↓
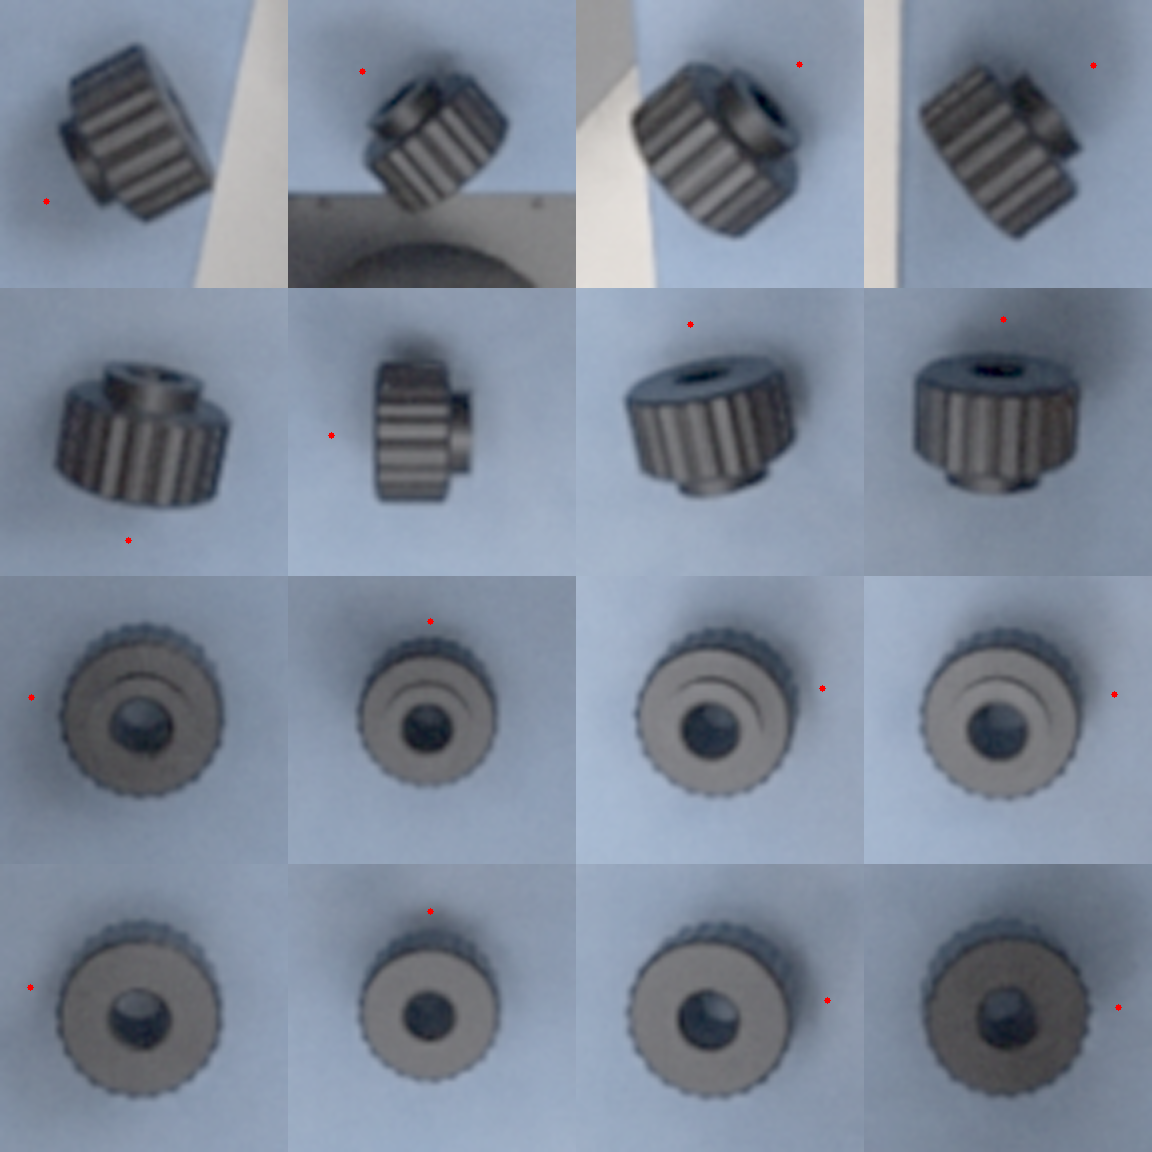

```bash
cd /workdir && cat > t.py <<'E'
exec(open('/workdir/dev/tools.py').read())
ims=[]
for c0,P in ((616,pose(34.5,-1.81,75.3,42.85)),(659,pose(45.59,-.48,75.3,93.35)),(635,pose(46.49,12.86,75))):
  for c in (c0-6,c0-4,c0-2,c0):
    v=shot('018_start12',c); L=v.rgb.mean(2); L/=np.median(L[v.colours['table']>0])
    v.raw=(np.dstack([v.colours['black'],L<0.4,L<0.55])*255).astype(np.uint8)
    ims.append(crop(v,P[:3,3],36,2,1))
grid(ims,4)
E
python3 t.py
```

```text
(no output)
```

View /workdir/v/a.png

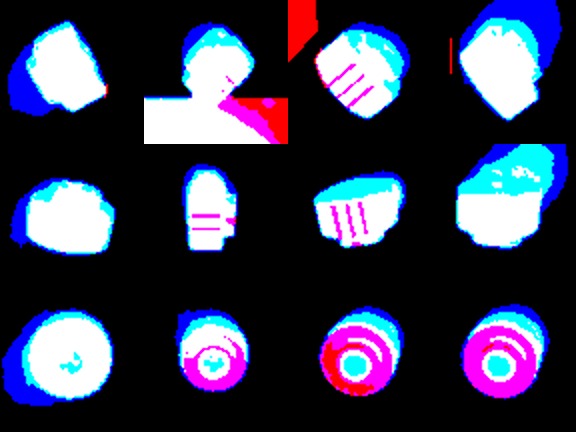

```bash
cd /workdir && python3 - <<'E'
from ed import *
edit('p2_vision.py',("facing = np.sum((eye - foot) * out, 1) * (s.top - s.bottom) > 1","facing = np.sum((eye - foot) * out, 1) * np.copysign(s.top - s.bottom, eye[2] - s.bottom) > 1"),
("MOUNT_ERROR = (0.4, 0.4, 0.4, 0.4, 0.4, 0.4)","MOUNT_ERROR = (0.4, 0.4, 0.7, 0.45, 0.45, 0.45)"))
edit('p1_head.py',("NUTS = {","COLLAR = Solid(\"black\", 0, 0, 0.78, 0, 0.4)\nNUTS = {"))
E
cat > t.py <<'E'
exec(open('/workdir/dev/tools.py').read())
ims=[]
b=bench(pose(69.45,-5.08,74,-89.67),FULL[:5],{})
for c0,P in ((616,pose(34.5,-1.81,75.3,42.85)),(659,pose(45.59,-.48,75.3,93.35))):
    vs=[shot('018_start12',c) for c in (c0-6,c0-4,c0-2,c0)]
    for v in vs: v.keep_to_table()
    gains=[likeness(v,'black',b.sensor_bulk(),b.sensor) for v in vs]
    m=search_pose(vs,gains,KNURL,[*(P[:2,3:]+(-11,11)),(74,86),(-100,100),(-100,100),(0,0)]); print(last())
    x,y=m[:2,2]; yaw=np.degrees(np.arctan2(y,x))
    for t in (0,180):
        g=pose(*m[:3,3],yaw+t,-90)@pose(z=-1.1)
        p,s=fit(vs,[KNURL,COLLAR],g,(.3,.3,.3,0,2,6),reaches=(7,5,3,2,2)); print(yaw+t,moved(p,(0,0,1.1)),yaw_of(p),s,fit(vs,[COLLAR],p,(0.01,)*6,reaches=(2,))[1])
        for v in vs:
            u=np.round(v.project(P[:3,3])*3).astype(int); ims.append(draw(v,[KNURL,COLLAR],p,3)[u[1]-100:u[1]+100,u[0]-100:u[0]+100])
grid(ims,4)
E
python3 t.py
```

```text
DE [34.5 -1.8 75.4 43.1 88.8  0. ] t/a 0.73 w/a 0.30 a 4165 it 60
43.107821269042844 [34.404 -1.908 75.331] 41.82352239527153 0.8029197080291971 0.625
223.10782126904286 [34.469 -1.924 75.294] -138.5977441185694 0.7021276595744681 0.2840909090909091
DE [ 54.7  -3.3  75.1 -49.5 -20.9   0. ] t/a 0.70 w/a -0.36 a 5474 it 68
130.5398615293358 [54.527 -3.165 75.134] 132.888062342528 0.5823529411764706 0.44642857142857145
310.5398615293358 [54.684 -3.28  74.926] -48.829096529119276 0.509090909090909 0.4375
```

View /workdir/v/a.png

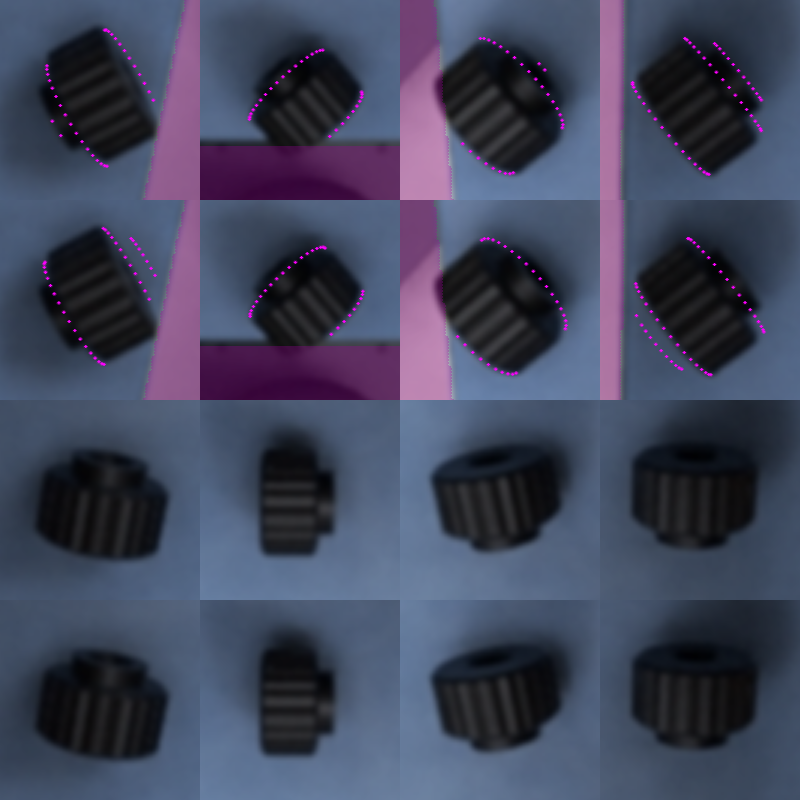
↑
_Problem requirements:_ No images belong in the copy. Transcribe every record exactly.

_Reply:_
```bash
cd /workdir && cat > t.py <<'E'
exec(open('/workdir/dev/tools.py').read())
ims=[]
for c0,P in ((616,pose(34.5,-1.81,75.3,42.85)),(659,pose(45.59,-.48,75.3,93.35)),(635,pose(46.49,12.86,75))):
  for c in (c0-6,c0-4,c0-2,c0):
    v=shot('018_start12',c); L=v.rgb.mean(2); L/=np.median(L[v.colours['table']>0])
    v.raw=(np.dstack([v.colours['black'],L<0.4,L<0.55])*255).astype(np.uint8)
    ims.append(crop(v,P[:3,3],36,2,1))
grid(ims,4)
E
python3 t.py
```

```text
(no output)
```

View /workdir/v/a.png


```bash
cd /workdir && python3 - <<'E'
from ed import *
edit('p2_vision.py',("facing = np.sum((eye - foot) * out, 1) * (s.top - s.bottom) > 1","facing = np.sum((eye - foot) * out, 1) * np.copysign(s.top - s.bottom, eye[2] - s.bottom) > 1"),
("MOUNT_ERROR = (0.4, 0.4, 0.4, 0.4, 0.4, 0.4)","MOUNT_ERROR = (0.4, 0.4, 0.7, 0.45, 0.45, 0.45)"))
edit('p1_head.py',("NUTS = {","COLLAR = Solid(\"black\", 0, 0, 0.78, 0, 0.4)\nNUTS = {"))
E
cat > t.py <<'E'
exec(open('/workdir/dev/tools.py').read())
ims=[]
b=bench(pose(69.45,-5.08,74,-89.67),FULL[:5],{})
for c0,P in ((616,pose(34.5,-1.81,75.3,42.85)),(659,pose(45.59,-.48,75.3,93.35))):
    vs=[shot('018_start12',c) for c in (c0-6,c0-4,c0-2,c0)]
    for v in vs: v.keep_to_table()
    gains=[likeness(v,'black',b.sensor_bulk(),b.sensor) for v in vs]
    m=search_pose(vs,gains,KNURL,[*(P[:2,3:]+(-11,11)),(74,86),(-100,100),(-100,100),(0,0)]); print(last())
    x,y=m[:2,2]; yaw=np.degrees(np.arctan2(y,x))
    for t in (0,180):
        g=pose(*m[:3,3],yaw+t,-90)@pose(z=-1.1)
        p,s=fit(vs,[KNURL,COLLAR],g,(.3,.3,.3,0,2,6),reaches=(7,5,3,2,2)); print(yaw+t,moved(p,(0,0,1.1)),yaw_of(p),s,fit(vs,[COLLAR],p,(0.01,)*6,reaches=(2,))[1])
        for v in vs:
            u=np.round(v.project(P[:3,3])*3).astype(int); ims.append(draw(v,[KNURL,COLLAR],p,3)[u[1]-100:u[1]+100,u[0]-100:u[0]+100])
grid(ims,4)
E
python3 t.py
```

```text
DE [34.5 -1.8 75.4 43.1 88.8  0. ] t/a 0.73 w/a 0.30 a 4165 it 60
43.107821269042844 [34.404 -1.908 75.331] 41.82352239527153 0.8029197080291971 0.625
223.10782126904286 [34.469 -1.924 75.294] -138.5977441185694 0.7021276595744681 0.2840909090909091
DE [ 54.7  -3.3  75.1 -49.5 -20.9   0. ] t/a 0.70 w/a -0.36 a 5474 it 68
130.5398615293358 [54.527 -3.165 75.134] 132.888062342528 0.5823529411764706 0.44642857142857145
310.5398615293358 [54.684 -3.28  74.926] -48.829096529119276 0.509090909090909 0.4375
```

View /workdir/v/a.png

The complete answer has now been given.